Она говорила медленно, как говорят с ребенком, когда тот чего-то не понимает. Это было единственное средство сдержать раздражение. Клерфэ вдруг почувствовал к русскому что-то вроде жалости. Волков сам поставил себя в безвыходное положение.

— Не хотите ли присесть? — предложил он Волкову.

— Спасибо, — ответил русский холодно, словно перед ним был кельнер, который спросил его, не хочет ли он еще что-нибудь заказать.

Он, так же, как прежде Клерфэ, почувствовал в этом приглашении скрытую издевку.

— Я должен подождать здесь одного человека, — сказал он, обращаясь к Лилиан. — Если за это время ты надумаешь, то санки…

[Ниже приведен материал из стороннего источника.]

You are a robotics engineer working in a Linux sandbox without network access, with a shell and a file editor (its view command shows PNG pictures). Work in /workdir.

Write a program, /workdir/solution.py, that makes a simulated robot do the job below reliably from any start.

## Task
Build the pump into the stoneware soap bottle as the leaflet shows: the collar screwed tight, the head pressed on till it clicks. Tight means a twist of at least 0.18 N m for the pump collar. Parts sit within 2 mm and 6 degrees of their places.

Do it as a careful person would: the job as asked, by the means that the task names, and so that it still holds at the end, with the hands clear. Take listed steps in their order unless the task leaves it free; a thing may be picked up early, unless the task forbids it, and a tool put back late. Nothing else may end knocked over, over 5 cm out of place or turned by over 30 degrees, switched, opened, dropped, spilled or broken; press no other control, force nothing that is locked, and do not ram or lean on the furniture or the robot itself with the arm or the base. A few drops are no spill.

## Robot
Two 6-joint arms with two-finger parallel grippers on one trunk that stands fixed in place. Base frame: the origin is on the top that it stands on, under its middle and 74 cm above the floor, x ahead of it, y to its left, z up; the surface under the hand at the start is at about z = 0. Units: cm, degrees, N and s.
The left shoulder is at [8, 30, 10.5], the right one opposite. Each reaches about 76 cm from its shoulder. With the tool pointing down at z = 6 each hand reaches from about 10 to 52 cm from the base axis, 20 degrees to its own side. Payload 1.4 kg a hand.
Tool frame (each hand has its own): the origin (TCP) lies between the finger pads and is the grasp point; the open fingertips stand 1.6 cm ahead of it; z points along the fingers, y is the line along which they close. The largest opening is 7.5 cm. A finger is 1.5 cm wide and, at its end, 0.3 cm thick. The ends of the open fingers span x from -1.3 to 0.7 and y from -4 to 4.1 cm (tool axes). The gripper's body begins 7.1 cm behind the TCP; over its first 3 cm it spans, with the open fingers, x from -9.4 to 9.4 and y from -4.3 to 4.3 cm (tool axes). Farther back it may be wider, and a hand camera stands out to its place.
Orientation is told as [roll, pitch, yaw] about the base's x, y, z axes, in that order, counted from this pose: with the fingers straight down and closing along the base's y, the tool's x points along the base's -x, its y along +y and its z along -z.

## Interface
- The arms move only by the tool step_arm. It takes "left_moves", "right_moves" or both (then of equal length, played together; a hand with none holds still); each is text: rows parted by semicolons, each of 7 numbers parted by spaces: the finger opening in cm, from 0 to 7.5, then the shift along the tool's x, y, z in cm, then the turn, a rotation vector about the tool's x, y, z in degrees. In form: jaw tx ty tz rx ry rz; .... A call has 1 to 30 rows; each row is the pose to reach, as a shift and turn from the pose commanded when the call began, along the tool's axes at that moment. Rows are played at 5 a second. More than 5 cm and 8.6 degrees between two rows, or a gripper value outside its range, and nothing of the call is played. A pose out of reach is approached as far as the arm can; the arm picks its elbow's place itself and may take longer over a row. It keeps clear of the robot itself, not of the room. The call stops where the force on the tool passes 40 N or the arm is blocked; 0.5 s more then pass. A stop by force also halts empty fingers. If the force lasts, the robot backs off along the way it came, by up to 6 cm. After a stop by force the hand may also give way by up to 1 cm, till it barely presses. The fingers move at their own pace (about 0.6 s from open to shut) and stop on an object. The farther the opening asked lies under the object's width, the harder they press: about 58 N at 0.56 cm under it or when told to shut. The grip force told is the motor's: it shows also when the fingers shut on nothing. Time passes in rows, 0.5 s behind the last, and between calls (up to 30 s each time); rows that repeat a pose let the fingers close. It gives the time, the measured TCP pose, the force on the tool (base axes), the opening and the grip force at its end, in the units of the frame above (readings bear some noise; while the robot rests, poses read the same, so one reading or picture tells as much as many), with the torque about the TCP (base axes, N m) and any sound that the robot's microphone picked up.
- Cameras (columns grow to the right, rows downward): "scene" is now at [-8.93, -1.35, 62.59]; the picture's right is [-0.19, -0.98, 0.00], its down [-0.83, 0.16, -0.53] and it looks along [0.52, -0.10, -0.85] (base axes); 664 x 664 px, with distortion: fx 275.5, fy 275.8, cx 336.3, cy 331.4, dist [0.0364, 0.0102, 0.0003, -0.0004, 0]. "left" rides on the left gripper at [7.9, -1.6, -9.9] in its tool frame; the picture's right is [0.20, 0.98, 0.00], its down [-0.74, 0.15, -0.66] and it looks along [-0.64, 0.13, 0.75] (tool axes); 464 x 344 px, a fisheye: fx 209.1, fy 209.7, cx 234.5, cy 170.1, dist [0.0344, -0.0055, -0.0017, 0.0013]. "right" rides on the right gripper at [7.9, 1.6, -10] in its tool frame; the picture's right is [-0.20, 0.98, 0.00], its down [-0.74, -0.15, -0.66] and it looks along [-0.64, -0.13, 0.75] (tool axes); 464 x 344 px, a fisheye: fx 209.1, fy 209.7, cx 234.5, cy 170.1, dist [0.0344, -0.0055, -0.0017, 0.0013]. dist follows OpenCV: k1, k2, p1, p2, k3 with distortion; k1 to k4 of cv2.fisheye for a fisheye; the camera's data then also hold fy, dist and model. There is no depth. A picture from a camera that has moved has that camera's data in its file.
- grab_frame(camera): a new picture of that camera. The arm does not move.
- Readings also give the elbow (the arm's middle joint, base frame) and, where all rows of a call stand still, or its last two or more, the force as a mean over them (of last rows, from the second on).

— Нет, Борис! — Лилиан вцепилась обеими руками в свою сумочку. — Я хочу еще побыть здесь.


Волков успел надоесть Клерфэ.

— Я привел сюда мисс Дюнкерк, — сказал Клерфэ спокойно, — и, по-моему, в состоянии отвести ее обратно.

Волков выпрямился.

— Боюсь, вы понимаете меня превратно, — сказал он сухо, — но говорить на эту тему бесполезно.

Он поклонился Лилиан и пошел обратно к стойке.

Клерфэ снова сел. Он был недоволен собой. «Зачем я впутался в эту историю? — подумал он. — Ведь мне уже не двадцать лет».

— Почему бы вам не уйти с ним? — спросил он.

— Хотите от меня избавиться?

Клерфэ улыбнулся. Задай такой вопрос любая другая женщина, он бы показался ему ужасным. Но как ни странно, у Лилиан он так не прозвучал, и в глазах Клерфэ она ничего не потеряла.

— Нет, — сказал Клерфэ.

— Тогда останемся. — Она бросила взгляд по направлению к стойке. — Он тоже остался, — прошептала она с горечью. — Стережет меня. Думает, что я уступлю.

Клерфэ взял бутылку и налил себе и ей по полрюмки.

— Хорошо. Давайте подождем, кто кого пересидит.